Breakthroughs in the stock market can often bring confidence to investors. What is the breakthrough of the trend line in the foreign exchange market? I believe that when initially learning the basics of foreign exchange, foreign exchange speculators seldom pay attention to the breakthrough of the trend line. Today, the author brings you the significance of the breakthrough of the trend line, hoping to help some foreign exchange speculators to answer their doubts.
Generally speaking, what kind of breakthrough is the real breakthrough? The answer is the closing price. After a lot of analysis and research, the author found that the closing price breaks through the trend line, which is an effective breakthrough and thus a signal to enter the market.

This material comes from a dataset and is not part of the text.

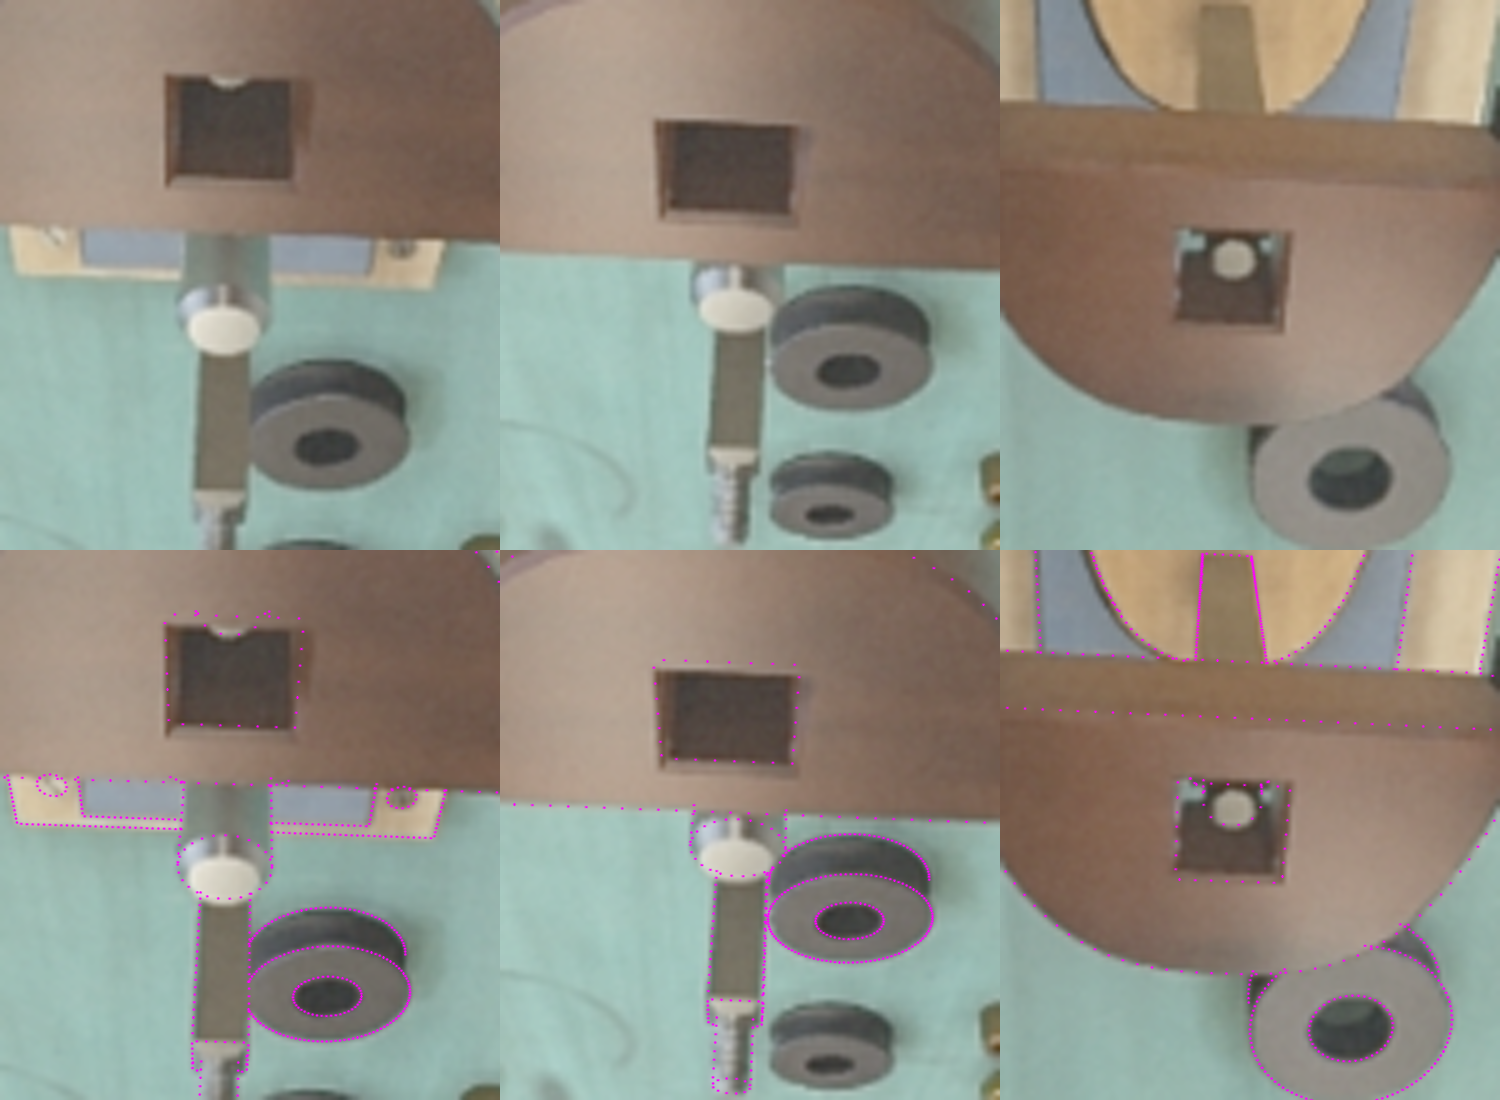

Take the downward trend line, that is, the anti-pressure line, as an example. If the market price has broken through the anti-pressure line, but the closing price is still lower than the anti-pressure line, it proves that the market did try to go higher, but the buying orders did not continue, and the selling orders rushed in. Until the exchange rate finally fell back at the market close. Experts believe that such a breakthrough is not an effective breakthrough, that is to say, the anti-pressure line is still valid, and the weak trend of the market remains unchanged.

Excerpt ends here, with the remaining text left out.